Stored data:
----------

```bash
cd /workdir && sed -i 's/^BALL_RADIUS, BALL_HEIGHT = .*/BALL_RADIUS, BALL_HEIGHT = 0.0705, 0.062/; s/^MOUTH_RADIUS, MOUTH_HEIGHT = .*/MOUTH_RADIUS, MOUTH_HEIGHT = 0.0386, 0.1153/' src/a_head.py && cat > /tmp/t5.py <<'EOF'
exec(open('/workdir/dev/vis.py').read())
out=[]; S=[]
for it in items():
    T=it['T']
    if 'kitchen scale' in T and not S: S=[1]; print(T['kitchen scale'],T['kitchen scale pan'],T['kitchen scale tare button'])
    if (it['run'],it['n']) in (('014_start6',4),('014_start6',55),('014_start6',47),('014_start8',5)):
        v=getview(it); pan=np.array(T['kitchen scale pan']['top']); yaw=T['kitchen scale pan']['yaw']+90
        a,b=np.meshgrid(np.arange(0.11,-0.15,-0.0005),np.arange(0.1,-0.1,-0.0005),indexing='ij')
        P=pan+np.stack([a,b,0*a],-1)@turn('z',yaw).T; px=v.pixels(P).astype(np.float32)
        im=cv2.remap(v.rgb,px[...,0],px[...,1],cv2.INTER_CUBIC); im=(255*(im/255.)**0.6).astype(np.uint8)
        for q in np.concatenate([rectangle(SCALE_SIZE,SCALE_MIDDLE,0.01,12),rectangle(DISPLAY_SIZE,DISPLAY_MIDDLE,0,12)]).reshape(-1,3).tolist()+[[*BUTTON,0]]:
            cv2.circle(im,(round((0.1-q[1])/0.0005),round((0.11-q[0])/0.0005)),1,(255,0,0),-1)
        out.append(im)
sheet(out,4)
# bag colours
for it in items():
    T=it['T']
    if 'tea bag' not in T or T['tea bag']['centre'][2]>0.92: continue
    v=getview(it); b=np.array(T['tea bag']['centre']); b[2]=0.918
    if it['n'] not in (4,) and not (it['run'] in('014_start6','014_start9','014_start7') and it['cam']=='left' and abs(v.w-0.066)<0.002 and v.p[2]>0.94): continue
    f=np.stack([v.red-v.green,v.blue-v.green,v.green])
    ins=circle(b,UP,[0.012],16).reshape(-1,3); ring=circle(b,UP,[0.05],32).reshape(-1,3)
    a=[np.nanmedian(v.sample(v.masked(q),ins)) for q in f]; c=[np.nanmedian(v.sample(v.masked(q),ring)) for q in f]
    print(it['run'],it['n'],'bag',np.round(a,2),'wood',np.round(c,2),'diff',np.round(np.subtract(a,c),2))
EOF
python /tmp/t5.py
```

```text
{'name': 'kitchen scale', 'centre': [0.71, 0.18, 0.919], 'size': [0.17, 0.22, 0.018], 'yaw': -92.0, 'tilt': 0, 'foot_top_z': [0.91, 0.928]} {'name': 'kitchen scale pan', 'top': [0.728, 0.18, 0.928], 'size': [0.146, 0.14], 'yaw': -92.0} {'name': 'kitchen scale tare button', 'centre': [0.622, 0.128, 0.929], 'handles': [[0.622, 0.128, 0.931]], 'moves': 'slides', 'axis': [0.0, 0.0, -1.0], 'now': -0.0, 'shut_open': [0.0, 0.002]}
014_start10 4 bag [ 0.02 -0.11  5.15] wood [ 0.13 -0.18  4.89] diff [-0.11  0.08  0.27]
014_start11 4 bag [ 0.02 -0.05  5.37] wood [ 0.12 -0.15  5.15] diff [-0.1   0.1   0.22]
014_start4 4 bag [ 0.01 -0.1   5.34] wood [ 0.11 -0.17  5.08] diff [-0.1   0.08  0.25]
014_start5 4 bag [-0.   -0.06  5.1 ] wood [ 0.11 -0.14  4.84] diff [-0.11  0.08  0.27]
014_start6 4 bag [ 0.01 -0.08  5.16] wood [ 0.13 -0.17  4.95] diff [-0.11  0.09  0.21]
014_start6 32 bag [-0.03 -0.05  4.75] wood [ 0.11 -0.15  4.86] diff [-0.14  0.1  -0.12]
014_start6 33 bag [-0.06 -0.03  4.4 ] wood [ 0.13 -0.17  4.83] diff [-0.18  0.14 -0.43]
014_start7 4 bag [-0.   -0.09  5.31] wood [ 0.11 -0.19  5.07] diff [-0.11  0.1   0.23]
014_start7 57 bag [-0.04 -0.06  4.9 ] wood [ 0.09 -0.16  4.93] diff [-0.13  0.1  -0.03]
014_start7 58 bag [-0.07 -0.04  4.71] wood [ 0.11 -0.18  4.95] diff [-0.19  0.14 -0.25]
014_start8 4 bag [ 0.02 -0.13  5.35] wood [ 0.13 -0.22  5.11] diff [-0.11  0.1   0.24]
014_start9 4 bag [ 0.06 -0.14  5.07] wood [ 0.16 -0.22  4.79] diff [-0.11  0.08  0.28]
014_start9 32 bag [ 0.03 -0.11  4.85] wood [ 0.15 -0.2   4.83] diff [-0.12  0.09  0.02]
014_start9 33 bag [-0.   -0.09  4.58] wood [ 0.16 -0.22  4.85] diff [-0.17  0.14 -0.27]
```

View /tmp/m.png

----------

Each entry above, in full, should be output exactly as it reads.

```bash
cd /workdir && sed -i 's/^BALL_RADIUS, BALL_HEIGHT = .*/BALL_RADIUS, BALL_HEIGHT = 0.0705, 0.062/; s/^MOUTH_RADIUS, MOUTH_HEIGHT = .*/MOUTH_RADIUS, MOUTH_HEIGHT = 0.0386, 0.1153/' src/a_head.py && cat > /tmp/t5.py <<'EOF'
exec(open('/workdir/dev/vis.py').read())
out=[]; S=[]
for it in items():
    T=it['T']
    if 'kitchen scale' in T and not S: S=[1]; print(T['kitchen scale'],T['kitchen scale pan'],T['kitchen scale tare button'])
    if (it['run'],it['n']) in (('014_start6',4),('014_start6',55),('014_start6',47),('014_start8',5)):
        v=getview(it); pan=np.array(T['kitchen scale pan']['top']); yaw=T['kitchen scale pan']['yaw']+90
        a,b=np.meshgrid(np.arange(0.11,-0.15,-0.0005),np.arange(0.1,-0.1,-0.0005),indexing='ij')
        P=pan+np.stack([a,b,0*a],-1)@turn('z',yaw).T; px=v.pixels(P).astype(np.float32)
        im=cv2.remap(v.rgb,px[...,0],px[...,1],cv2.INTER_CUBIC); im=(255*(im/255.)**0.6).astype(np.uint8)
        for q in np.concatenate([rectangle(SCALE_SIZE,SCALE_MIDDLE,0.01,12),rectangle(DISPLAY_SIZE,DISPLAY_MIDDLE,0,12)]).reshape(-1,3).tolist()+[[*BUTTON,0]]:
            cv2.circle(im,(round((0.1-q[1])/0.0005),round((0.11-q[0])/0.0005)),1,(255,0,0),-1)
        out.append(im)
sheet(out,4)
# bag colours
for it in items():
    T=it['T']
    if 'tea bag' not in T or T['tea bag']['centre'][2]>0.92: continue
    v=getview(it); b=np.array(T['tea bag']['centre']); b[2]=0.918
    if it['n'] not in (4,) and not (it['run'] in('014_start6','014_start9','014_start7') and it['cam']=='left' and abs(v.w-0.066)<0.002 and v.p[2]>0.94): continue
    f=np.stack([v.red-v.green,v.blue-v.green,v.green])
    ins=circle(b,UP,[0.012],16).reshape(-1,3); ring=circle(b,UP,[0.05],32).reshape(-1,3)
    a=[np.nanmedian(v.sample(v.masked(q),ins)) for q in f]; c=[np.nanmedian(v.sample(v.masked(q),ring)) for q in f]
    print(it['run'],it['n'],'bag',np.round(a,2),'wood',np.round(c,2),'diff',np.round(np.subtract(a,c),2))
EOF
python /tmp/t5.py
```

```text
{'name': 'kitchen scale', 'centre': [0.71, 0.18, 0.919], 'size': [0.17, 0.22, 0.018], 'yaw': -92.0, 'tilt': 0, 'foot_top_z': [0.91, 0.928]} {'name': 'kitchen scale pan', 'top': [0.728, 0.18, 0.928], 'size': [0.146, 0.14], 'yaw': -92.0} {'name': 'kitchen scale tare button', 'centre': [0.622, 0.128, 0.929], 'handles': [[0.622, 0.128, 0.931]], 'moves': 'slides', 'axis': [0.0, 0.0, -1.0], 'now': -0.0, 'shut_open': [0.0, 0.002]}
014_start10 4 bag [ 0.02 -0.11  5.15] wood [ 0.13 -0.18  4.89] diff [-0.11  0.08  0.27]
014_start11 4 bag [ 0.02 -0.05  5.37] wood [ 0.12 -0.15  5.15] diff [-0.1   0.1   0.22]
014_start4 4 bag [ 0.01 -0.1   5.34] wood [ 0.11 -0.17  5.08] diff [-0.1   0.08  0.25]
014_start5 4 bag [-0.   -0.06  5.1 ] wood [ 0.11 -0.14  4.84] diff [-0.11  0.08  0.27]
014_start6 4 bag [ 0.01 -0.08  5.16] wood [ 0.13 -0.17  4.95] diff [-0.11  0.09  0.21]
014_start6 32 bag [-0.03 -0.05  4.75] wood [ 0.11 -0.15  4.86] diff [-0.14  0.1  -0.12]
014_start6 33 bag [-0.06 -0.03  4.4 ] wood [ 0.13 -0.17  4.83] diff [-0.18  0.14 -0.43]
014_start7 4 bag [-0.   -0.09  5.31] wood [ 0.11 -0.19  5.07] diff [-0.11  0.1   0.23]
014_start7 57 bag [-0.04 -0.06  4.9 ] wood [ 0.09 -0.16  4.93] diff [-0.13  0.1  -0.03]
014_start7 58 bag [-0.07 -0.04  4.71] wood [ 0.11 -0.18  4.95] diff [-0.19  0.14 -0.25]
014_start8 4 bag [ 0.02 -0.13  5.35] wood [ 0.13 -0.22  5.11] diff [-0.11  0.1   0.24]
014_start9 4 bag [ 0.06 -0.14  5.07] wood [ 0.16 -0.22  4.79] diff [-0.11  0.08  0.28]
014_start9 32 bag [ 0.03 -0.11  4.85] wood [ 0.15 -0.2   4.83] diff [-0.12  0.09  0.02]
014_start9 33 bag [-0.   -0.09  4.58] wood [ 0.16 -0.22  4.85] diff [-0.17  0.14 -0.27]
```

View /tmp/m.png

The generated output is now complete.